Alguns dados apresentados acima, aliás, foram discutidos numa outra coluna em que argumentei sobre a necessidade de (re)humanizar uma sociedade doente, que olha o ser humano como uma máquina dentro de uma lógica de desempenho.
Alguém pode dizer: “”Mas é importante ter algo a que se agarrar nessa vida!””. Não na perspectiva do filme. Porque é assim que deixamos de viver ou de “jazzar”, como bem definiu a personagem 22. Ela recorre à expressão para traduzir, a partir da paixão de Joe pelo Jazz, que a vida é o que nos atravessa.
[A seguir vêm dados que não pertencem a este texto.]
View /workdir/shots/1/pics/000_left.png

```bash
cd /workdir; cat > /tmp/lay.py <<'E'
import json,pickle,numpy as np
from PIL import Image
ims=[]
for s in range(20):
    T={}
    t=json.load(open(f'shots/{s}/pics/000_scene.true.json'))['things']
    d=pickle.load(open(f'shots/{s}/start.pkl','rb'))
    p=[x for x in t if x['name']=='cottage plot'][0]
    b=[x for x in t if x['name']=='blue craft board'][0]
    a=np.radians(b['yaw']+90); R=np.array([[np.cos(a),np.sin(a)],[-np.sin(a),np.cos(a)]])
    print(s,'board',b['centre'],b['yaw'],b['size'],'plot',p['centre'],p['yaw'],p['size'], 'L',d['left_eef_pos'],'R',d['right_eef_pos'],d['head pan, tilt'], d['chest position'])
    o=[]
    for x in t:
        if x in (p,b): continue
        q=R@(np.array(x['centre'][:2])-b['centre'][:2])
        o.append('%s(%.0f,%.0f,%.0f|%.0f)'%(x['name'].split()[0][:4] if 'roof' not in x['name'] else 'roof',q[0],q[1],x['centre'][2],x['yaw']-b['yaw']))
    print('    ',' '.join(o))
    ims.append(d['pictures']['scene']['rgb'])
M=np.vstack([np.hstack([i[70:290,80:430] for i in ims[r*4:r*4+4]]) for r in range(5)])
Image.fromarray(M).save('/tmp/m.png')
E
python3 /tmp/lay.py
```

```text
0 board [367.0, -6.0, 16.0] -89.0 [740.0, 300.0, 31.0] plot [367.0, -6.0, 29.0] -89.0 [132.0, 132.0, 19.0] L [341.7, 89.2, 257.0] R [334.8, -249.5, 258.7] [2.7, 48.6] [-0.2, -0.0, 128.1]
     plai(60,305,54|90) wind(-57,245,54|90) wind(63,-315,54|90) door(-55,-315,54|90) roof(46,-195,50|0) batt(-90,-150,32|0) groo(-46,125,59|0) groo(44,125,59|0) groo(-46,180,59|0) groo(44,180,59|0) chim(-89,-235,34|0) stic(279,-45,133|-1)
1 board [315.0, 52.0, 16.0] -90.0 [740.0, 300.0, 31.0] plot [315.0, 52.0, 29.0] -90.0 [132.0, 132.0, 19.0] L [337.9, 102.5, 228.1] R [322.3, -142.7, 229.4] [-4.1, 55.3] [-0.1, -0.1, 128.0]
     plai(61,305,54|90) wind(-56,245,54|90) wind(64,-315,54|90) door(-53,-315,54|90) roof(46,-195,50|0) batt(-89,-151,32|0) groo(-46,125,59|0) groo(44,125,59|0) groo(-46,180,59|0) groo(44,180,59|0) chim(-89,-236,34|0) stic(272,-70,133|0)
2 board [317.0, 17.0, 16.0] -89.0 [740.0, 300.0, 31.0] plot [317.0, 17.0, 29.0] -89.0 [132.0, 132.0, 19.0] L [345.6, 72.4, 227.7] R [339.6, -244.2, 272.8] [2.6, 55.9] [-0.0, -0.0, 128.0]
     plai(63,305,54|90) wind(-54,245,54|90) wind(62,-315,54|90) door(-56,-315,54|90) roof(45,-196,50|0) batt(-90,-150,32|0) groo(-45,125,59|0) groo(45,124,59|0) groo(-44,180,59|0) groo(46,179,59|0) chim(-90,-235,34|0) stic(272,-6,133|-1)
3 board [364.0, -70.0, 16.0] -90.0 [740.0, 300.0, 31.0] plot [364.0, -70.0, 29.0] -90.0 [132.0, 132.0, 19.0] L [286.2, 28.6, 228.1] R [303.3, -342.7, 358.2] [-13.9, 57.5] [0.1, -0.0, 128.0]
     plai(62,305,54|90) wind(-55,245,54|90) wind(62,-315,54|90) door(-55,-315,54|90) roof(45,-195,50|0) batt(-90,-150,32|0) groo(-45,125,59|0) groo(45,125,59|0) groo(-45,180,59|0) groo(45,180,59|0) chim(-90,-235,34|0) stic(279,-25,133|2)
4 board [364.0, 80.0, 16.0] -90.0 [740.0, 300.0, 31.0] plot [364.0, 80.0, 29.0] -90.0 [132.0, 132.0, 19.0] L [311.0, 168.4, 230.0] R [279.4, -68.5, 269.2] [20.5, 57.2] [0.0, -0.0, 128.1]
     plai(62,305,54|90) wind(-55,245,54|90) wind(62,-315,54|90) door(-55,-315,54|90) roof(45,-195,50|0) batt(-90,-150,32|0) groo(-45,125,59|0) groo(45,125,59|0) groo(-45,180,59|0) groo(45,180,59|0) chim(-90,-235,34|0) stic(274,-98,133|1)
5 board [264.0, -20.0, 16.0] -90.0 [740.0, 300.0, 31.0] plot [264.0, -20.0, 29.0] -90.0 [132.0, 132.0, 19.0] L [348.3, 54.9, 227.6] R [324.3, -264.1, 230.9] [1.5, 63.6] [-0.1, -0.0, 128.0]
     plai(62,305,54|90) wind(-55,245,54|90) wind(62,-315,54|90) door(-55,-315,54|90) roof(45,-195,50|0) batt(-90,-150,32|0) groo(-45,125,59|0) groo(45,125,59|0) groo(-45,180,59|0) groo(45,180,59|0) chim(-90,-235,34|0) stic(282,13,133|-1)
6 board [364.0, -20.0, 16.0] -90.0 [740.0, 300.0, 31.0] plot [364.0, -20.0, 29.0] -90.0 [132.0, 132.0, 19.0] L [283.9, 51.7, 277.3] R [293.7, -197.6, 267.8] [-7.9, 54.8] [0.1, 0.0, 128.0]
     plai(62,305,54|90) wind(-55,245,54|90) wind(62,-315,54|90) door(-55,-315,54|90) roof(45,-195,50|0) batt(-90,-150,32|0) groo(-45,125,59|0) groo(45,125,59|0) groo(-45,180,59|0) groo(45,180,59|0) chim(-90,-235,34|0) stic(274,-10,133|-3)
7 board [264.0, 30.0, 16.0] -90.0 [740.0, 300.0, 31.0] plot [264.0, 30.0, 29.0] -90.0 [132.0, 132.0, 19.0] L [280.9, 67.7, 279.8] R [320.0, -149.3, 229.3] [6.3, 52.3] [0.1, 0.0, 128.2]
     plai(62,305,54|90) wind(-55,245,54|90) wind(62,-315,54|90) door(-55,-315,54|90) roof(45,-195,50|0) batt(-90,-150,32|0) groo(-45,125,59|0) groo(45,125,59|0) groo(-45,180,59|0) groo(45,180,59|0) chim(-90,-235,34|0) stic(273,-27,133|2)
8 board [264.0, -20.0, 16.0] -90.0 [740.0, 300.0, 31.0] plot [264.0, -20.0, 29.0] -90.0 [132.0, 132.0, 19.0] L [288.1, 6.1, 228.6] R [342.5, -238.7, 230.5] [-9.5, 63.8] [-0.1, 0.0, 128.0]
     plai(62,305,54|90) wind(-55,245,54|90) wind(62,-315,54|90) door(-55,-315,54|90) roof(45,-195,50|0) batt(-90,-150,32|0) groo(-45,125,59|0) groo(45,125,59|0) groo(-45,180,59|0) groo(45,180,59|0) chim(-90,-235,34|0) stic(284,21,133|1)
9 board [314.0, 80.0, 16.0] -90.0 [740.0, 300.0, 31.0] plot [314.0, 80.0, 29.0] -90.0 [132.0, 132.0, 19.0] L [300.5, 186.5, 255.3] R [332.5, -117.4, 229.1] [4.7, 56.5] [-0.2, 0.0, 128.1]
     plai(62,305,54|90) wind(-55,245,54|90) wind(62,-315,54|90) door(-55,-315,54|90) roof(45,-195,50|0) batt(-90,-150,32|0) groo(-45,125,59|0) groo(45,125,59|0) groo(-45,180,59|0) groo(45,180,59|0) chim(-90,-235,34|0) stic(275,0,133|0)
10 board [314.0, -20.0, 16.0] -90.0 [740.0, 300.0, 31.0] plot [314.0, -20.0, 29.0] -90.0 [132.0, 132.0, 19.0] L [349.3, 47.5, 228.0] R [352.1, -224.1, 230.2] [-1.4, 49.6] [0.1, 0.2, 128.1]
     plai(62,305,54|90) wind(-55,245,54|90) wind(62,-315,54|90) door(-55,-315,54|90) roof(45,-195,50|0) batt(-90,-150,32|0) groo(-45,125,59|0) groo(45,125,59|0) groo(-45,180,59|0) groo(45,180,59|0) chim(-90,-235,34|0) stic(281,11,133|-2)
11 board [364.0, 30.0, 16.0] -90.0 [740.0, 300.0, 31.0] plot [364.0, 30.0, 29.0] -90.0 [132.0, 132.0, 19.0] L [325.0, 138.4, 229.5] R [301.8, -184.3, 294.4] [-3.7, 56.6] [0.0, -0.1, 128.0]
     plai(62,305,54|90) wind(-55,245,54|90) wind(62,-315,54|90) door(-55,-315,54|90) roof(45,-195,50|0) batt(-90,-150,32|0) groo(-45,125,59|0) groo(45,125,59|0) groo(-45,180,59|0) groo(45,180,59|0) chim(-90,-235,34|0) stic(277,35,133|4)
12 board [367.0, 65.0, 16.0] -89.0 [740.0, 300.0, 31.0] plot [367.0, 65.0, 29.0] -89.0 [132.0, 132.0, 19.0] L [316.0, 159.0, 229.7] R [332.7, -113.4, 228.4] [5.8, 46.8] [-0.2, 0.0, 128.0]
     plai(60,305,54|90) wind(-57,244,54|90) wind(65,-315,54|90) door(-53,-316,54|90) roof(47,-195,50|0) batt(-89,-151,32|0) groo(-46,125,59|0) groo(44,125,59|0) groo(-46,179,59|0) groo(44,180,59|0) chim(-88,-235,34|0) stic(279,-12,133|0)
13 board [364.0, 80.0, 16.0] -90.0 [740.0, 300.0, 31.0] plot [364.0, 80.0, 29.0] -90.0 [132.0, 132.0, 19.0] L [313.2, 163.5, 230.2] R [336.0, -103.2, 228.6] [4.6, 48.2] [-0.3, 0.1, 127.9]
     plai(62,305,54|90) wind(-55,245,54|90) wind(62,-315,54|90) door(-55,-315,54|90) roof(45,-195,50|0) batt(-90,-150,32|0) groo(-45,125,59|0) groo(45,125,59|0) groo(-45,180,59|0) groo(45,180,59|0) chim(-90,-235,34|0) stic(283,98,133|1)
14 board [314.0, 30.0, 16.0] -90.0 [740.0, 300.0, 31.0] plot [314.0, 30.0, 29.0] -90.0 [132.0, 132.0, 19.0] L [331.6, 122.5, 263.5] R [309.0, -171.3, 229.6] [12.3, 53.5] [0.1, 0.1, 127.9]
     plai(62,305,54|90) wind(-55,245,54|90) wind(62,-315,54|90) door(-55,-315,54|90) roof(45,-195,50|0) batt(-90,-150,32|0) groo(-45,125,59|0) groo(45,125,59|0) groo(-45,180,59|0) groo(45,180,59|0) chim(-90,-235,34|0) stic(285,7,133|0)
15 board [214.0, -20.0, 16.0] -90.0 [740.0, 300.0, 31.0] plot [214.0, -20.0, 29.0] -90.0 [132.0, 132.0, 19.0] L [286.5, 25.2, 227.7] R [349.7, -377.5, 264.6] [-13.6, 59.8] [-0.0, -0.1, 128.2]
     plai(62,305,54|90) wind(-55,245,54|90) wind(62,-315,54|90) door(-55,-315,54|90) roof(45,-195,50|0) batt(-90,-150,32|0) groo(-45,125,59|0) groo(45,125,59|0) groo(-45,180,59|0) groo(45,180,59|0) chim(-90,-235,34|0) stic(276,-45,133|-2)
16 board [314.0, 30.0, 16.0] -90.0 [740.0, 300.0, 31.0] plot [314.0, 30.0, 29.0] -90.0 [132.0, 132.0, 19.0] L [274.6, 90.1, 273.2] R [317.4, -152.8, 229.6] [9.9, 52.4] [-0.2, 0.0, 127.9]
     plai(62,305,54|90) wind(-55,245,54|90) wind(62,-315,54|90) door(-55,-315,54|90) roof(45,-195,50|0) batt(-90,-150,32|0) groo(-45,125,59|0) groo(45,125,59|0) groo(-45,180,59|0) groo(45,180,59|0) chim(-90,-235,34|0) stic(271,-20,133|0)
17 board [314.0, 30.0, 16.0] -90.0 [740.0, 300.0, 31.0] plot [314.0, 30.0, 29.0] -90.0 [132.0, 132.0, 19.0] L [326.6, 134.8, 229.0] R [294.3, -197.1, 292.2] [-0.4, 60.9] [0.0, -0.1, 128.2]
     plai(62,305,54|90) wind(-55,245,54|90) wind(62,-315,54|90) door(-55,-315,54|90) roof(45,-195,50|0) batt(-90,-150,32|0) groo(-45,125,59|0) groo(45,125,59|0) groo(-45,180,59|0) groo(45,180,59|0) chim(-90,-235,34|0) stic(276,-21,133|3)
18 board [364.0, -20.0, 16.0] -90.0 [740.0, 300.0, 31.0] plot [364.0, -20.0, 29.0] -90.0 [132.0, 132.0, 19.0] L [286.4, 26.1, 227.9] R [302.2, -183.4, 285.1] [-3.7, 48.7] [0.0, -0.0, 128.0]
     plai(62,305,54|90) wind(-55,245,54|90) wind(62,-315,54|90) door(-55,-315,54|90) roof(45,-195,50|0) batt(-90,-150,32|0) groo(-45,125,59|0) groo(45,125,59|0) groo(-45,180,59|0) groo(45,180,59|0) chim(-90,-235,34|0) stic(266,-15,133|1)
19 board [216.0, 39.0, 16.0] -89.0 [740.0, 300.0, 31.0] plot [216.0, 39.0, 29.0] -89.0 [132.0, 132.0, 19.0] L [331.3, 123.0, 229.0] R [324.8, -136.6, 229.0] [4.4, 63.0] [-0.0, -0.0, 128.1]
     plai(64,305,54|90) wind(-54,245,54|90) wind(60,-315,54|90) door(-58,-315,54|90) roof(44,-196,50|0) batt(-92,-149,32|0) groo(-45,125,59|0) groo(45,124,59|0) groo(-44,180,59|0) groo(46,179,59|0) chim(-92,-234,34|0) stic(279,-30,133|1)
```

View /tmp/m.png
As experiências fazem sentido porque nos fazem sentir a vida como acontecimento. O que é música sem execução? E o que seria do jazz sem as sessões de jam, que nada mais são do que tocar sem saber o que vem à frente?
A palavra “”jazz”” tem origem incerta, mas a versão mais compartilhada é que ela seja uma derivação de uma gíria de comunidades negras estadunidenses e poderia ser traduzida como “”energia”” ou “”espírito””. E a história do estilo musical está intimamente ligada à história dos povos africanos escravizados. Portanto, “”jazzar”” pode simbolizar um ato de resistência diante de um mundo que tenta nos aprisionar em certas caixinhas ou modelos. É reconhecer o valor da experiência e se abrir ao improviso.
A moral da história: o sentido da vida nada mais é do que ser vivida. Vivemos para viver. Ponto. Os 107 minutos de “”Soul”” reforçam o que já deveríamos saber. Existe uma multipluralidade de existências, de saberes, de histórias, de mundos, de vidas, de potências, no plural. Uma perspectiva muito mais bonita e interessante que a mercantilização de um padrão de felicidade estetizado, onde apenas a busca pelo propósito no trabalho, profissão ou cargo é que vai “”te dar sentido””.
Enquanto gastamos horas na definição do propósito perfeito, a vida acontece, passa e um dia acaba.